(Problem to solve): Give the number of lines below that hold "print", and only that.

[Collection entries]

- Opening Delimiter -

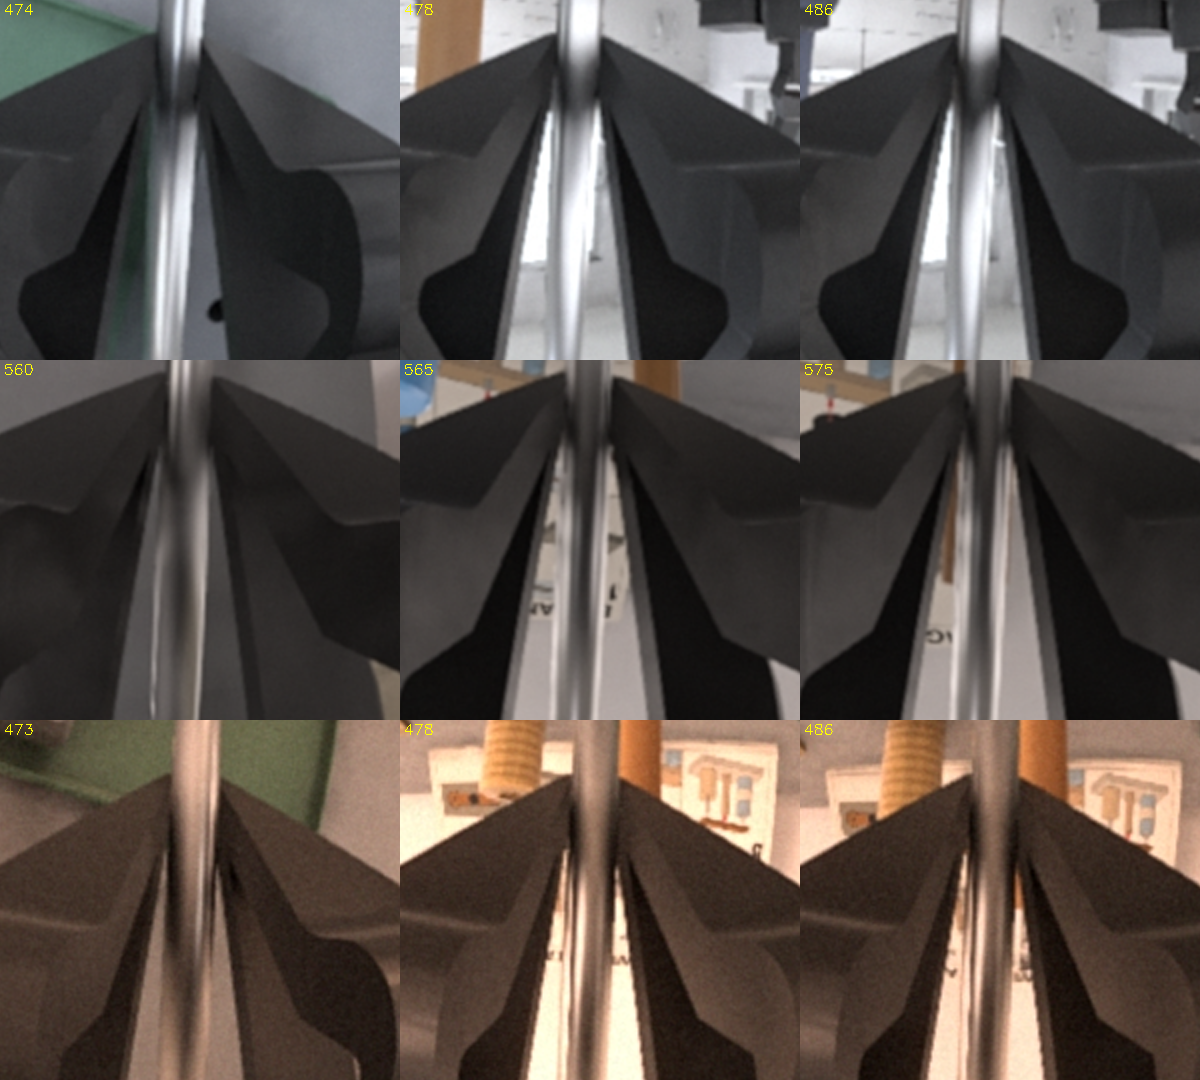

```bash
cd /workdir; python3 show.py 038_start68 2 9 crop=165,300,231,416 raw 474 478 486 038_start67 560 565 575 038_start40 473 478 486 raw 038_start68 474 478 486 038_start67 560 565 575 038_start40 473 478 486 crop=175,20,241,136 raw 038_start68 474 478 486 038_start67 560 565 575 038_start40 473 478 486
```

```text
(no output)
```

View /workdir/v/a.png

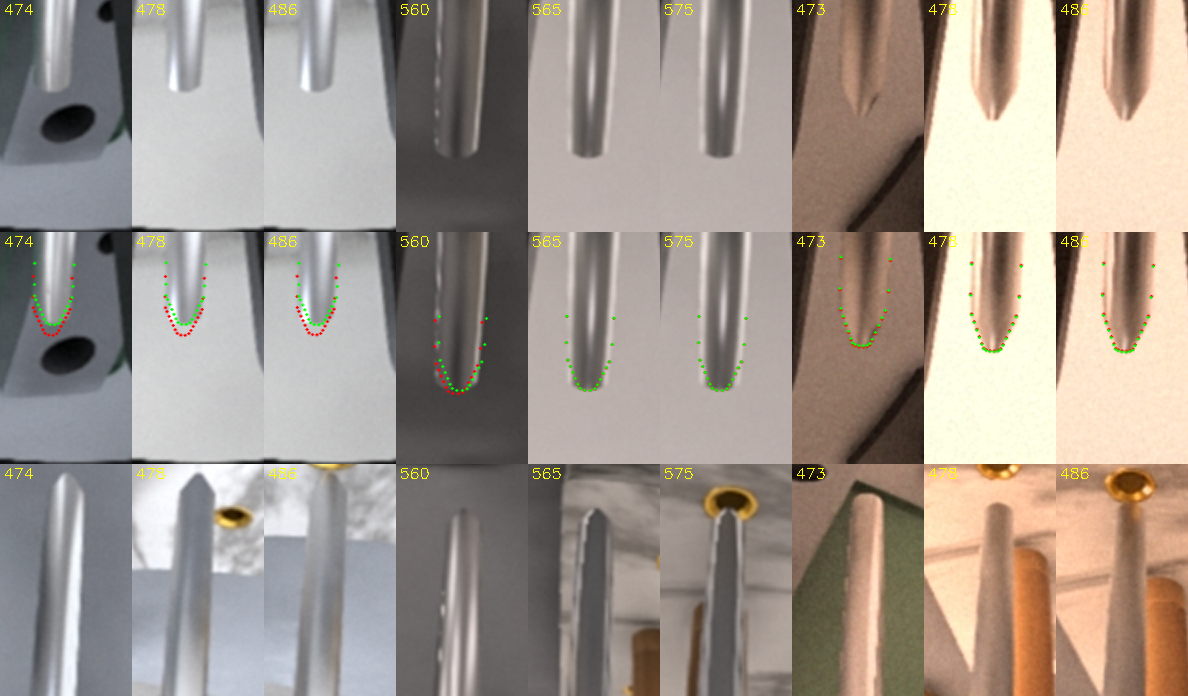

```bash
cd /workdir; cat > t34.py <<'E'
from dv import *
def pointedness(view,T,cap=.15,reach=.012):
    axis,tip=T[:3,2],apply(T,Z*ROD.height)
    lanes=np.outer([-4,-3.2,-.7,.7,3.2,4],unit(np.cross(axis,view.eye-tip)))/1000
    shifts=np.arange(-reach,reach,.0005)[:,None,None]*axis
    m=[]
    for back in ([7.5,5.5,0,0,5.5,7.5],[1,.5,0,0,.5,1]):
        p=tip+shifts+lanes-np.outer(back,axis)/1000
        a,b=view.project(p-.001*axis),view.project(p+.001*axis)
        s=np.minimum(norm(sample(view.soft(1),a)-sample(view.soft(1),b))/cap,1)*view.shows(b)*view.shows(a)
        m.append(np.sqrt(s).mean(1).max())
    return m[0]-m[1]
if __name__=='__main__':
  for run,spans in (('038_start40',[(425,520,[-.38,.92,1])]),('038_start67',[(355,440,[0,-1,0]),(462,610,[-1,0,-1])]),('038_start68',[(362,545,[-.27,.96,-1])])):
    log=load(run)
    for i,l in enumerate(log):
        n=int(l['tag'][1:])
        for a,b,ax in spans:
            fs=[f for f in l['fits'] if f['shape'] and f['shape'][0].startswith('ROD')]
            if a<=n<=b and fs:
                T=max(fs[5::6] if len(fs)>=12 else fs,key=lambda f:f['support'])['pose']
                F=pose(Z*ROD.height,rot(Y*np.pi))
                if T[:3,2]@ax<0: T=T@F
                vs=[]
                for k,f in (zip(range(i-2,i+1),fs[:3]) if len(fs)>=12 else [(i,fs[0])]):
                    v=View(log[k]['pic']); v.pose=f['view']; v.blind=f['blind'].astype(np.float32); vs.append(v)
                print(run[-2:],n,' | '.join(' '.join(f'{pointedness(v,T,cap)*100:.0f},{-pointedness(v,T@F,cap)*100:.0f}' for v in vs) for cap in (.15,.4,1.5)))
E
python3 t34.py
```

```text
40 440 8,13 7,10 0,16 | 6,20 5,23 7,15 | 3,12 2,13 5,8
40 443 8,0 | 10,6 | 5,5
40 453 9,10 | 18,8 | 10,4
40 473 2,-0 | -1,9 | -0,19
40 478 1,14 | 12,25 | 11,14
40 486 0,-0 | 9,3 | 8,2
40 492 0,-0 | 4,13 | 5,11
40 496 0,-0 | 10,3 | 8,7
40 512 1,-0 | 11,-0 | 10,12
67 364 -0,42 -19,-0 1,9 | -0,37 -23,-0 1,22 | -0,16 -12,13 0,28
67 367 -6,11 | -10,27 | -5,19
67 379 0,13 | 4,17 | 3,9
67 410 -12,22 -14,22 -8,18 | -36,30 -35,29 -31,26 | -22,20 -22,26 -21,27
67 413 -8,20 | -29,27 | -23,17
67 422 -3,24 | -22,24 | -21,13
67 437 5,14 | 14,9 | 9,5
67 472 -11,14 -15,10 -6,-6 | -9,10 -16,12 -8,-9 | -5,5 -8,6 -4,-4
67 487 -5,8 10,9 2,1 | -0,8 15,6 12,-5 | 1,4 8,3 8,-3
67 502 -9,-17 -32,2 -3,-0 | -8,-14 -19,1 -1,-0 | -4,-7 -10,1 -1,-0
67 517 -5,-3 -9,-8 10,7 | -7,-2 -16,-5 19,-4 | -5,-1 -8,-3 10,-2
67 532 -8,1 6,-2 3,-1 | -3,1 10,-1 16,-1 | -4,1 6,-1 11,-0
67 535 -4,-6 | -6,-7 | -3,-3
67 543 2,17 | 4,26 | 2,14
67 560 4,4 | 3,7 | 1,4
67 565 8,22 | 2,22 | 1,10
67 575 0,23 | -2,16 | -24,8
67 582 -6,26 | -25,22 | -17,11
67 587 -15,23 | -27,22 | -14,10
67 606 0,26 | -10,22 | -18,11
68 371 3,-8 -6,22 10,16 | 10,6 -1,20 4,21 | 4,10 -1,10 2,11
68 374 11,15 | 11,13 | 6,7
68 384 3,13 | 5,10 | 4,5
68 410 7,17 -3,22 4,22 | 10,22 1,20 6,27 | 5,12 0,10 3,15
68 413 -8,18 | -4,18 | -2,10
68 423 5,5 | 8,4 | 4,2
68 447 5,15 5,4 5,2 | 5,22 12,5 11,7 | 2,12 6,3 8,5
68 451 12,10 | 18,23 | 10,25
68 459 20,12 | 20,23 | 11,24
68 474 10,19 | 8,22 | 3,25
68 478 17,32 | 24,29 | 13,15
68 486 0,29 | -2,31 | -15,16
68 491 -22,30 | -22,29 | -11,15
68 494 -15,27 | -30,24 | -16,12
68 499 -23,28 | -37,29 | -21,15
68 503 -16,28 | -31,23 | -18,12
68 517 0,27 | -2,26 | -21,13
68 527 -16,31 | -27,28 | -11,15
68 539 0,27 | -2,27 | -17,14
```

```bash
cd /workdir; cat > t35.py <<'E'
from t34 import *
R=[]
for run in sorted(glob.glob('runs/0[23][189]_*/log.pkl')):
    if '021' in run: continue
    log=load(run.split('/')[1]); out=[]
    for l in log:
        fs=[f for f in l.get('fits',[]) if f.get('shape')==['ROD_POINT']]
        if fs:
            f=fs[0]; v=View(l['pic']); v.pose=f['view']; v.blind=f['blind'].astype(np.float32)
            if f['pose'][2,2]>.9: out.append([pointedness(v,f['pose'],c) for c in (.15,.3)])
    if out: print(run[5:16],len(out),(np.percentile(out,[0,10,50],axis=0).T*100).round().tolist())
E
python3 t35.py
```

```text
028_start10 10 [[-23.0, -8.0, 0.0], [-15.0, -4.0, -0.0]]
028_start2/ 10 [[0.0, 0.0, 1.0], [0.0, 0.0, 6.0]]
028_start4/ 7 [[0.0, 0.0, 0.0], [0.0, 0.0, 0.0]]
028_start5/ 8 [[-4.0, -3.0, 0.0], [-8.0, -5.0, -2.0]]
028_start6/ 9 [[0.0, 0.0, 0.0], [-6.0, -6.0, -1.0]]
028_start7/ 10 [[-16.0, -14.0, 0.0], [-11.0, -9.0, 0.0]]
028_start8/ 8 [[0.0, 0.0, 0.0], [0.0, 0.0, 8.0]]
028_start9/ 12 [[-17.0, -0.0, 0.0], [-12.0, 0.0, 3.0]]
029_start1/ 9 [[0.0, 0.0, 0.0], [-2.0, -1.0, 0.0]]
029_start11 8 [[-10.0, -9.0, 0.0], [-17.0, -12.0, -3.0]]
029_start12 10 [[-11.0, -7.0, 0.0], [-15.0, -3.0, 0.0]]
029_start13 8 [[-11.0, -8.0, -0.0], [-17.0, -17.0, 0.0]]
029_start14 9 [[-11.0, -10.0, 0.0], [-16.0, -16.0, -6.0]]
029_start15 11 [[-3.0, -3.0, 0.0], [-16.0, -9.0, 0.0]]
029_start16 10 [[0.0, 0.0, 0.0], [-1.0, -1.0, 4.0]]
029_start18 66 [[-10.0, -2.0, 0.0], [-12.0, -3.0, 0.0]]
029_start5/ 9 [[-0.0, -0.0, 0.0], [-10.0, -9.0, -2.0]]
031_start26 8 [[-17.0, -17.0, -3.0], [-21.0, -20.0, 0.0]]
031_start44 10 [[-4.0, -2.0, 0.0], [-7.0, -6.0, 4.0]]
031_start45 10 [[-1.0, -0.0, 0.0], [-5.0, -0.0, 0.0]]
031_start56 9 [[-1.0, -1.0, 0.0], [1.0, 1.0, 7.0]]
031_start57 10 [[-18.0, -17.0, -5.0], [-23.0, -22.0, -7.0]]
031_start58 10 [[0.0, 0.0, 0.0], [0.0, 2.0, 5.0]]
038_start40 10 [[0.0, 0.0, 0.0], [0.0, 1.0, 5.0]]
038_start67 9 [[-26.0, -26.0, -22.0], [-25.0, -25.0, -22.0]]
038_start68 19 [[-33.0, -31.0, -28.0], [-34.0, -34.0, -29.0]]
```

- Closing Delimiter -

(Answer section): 2